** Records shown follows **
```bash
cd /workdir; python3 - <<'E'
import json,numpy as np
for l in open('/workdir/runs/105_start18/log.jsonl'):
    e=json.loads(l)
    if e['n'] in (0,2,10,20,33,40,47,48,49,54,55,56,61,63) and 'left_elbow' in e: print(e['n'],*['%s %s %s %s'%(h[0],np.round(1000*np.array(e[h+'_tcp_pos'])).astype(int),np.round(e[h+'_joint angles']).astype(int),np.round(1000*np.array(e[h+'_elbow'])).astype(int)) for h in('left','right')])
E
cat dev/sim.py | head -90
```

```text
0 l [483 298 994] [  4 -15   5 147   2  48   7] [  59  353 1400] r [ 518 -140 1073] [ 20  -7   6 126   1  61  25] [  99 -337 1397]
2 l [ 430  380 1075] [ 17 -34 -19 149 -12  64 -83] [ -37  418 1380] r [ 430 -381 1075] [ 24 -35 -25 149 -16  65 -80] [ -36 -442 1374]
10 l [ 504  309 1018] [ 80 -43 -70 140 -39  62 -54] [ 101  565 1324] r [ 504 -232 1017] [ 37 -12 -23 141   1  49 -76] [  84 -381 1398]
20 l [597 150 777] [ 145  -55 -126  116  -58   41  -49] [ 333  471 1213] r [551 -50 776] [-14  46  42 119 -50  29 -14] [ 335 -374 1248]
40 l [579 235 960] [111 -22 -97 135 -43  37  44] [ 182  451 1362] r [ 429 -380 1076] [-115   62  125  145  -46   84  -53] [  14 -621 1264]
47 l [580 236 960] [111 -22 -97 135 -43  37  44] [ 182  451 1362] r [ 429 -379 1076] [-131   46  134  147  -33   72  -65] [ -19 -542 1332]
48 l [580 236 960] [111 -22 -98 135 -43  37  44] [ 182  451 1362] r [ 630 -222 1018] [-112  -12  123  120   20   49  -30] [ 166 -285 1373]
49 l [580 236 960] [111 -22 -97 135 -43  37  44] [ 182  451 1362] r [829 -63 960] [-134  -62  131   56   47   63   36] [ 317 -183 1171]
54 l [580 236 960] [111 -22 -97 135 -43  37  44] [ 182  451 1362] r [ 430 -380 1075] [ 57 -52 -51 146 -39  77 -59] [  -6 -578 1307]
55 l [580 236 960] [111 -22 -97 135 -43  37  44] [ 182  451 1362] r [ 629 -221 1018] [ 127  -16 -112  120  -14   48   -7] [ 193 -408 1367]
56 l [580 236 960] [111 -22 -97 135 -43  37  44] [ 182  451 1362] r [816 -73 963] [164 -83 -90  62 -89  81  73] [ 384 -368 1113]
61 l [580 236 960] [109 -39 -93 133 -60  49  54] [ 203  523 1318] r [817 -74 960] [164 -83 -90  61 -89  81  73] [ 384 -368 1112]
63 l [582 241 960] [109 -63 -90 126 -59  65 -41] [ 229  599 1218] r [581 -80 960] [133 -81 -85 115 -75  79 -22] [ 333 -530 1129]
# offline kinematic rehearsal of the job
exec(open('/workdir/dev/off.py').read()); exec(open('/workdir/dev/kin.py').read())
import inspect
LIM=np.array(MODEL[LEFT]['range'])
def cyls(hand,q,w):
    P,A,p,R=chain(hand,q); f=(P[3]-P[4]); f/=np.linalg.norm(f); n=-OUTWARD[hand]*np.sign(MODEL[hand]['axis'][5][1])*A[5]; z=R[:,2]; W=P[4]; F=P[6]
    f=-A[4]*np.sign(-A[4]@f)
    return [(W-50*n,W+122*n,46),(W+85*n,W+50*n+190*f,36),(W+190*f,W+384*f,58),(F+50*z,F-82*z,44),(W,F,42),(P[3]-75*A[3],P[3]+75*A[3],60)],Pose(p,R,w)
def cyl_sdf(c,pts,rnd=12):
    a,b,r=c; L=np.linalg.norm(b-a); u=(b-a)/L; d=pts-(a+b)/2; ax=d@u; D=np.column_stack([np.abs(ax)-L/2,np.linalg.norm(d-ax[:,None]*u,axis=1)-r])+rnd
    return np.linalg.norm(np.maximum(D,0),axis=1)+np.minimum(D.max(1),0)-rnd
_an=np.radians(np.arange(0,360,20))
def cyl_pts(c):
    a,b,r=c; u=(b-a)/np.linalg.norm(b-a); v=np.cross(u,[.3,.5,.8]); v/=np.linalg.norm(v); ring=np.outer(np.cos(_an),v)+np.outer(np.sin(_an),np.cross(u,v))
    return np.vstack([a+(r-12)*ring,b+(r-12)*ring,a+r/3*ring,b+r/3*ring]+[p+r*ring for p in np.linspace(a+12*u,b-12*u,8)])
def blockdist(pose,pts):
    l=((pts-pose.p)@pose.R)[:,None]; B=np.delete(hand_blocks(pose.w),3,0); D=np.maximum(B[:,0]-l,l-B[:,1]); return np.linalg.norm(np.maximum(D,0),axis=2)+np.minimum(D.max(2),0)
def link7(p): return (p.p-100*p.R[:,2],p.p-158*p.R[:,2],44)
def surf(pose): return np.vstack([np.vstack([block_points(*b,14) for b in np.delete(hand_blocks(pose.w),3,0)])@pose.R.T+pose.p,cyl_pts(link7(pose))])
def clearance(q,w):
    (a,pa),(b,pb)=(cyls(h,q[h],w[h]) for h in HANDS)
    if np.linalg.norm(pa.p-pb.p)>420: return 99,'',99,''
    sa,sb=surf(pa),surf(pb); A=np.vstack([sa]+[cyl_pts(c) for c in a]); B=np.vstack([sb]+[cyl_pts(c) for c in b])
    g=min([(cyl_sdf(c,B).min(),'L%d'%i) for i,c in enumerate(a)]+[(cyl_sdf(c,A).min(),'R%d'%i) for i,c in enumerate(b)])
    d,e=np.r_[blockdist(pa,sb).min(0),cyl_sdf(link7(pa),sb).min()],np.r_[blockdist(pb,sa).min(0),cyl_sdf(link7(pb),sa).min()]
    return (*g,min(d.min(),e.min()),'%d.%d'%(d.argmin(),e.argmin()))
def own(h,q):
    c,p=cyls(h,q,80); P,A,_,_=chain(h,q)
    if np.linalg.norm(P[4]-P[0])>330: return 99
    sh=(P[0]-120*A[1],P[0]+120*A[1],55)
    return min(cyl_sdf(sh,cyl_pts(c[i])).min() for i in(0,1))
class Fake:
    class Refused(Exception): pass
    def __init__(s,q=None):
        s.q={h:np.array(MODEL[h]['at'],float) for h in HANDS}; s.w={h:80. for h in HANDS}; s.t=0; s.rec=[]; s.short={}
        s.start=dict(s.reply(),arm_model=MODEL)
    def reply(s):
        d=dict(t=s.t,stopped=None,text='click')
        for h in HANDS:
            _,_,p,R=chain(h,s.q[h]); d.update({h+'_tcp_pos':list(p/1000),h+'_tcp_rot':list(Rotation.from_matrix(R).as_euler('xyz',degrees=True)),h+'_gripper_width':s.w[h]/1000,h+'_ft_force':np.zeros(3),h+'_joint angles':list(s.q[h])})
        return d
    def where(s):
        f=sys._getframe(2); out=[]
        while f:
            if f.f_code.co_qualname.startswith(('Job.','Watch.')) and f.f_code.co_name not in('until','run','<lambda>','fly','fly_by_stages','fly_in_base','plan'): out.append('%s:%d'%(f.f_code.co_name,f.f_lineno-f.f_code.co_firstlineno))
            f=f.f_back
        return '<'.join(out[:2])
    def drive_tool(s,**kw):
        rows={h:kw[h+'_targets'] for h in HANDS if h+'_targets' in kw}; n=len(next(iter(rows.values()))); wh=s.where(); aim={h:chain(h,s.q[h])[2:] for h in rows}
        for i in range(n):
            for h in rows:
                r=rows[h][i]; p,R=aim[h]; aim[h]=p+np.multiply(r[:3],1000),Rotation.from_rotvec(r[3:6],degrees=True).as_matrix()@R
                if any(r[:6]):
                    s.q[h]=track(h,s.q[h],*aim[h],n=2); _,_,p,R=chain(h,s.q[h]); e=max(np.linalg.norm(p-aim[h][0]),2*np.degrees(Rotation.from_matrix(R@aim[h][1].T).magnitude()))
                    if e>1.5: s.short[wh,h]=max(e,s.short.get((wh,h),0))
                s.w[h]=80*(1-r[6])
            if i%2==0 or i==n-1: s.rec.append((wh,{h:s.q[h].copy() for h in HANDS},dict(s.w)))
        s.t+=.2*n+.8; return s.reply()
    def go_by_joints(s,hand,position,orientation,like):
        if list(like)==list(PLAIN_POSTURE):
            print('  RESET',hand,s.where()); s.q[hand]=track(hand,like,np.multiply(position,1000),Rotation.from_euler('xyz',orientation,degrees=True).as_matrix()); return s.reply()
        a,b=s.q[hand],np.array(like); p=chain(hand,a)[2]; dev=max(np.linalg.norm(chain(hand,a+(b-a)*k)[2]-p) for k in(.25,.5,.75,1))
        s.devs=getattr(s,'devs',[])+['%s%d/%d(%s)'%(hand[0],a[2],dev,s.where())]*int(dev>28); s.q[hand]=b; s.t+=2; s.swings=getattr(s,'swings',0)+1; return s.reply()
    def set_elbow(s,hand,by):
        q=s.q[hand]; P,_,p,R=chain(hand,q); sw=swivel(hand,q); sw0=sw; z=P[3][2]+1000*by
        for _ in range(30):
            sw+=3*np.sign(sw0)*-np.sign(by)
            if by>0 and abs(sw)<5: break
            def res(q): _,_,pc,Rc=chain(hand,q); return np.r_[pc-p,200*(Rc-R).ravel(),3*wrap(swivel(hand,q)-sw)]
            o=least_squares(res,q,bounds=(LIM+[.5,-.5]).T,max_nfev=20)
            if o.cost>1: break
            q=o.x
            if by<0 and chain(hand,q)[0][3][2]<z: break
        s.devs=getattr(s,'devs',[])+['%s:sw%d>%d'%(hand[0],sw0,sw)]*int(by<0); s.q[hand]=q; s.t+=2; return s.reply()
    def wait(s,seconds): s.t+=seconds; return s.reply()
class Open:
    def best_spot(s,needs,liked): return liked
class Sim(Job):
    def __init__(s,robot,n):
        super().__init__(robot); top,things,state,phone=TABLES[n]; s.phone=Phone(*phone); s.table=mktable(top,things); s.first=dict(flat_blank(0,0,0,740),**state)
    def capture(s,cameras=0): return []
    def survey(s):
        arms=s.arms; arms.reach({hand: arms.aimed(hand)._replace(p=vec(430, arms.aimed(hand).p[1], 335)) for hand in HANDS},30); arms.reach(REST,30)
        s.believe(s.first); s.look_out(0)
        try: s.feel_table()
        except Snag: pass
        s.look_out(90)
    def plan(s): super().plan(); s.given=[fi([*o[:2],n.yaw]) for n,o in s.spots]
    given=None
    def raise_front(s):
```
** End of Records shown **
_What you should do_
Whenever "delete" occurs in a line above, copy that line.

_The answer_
    l=((pts-pose.p)@pose.R)[:,None]; B=np.delete(hand_blocks(pose.w),3,0); D=np.maximum(B[:,0]-l,l-B[:,1]); return np.linalg.norm(np.maximum(D,0),axis=2)+np.minimum(D.max(2),0)
def surf(pose): return np.vstack([np.vstack([block_points(*b,14) for b in np.delete(hand_blocks(pose.w),3,0)])@pose.R.T+pose.p,cyl_pts(link7(pose))])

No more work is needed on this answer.